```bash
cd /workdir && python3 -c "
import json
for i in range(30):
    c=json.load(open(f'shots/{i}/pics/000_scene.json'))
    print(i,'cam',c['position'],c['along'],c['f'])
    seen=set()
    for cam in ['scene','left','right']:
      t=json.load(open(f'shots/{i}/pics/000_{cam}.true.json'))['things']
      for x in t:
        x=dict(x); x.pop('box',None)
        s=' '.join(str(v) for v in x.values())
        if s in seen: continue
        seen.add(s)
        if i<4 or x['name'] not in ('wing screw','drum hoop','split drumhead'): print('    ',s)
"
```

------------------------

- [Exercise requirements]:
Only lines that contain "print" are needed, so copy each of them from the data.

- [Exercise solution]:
    print(i,'cam',c['position'],c['along'],c['f'])
        if i<4 or x['name'] not in ('wing screw','drum hoop','split drumhead'): print('    ',s)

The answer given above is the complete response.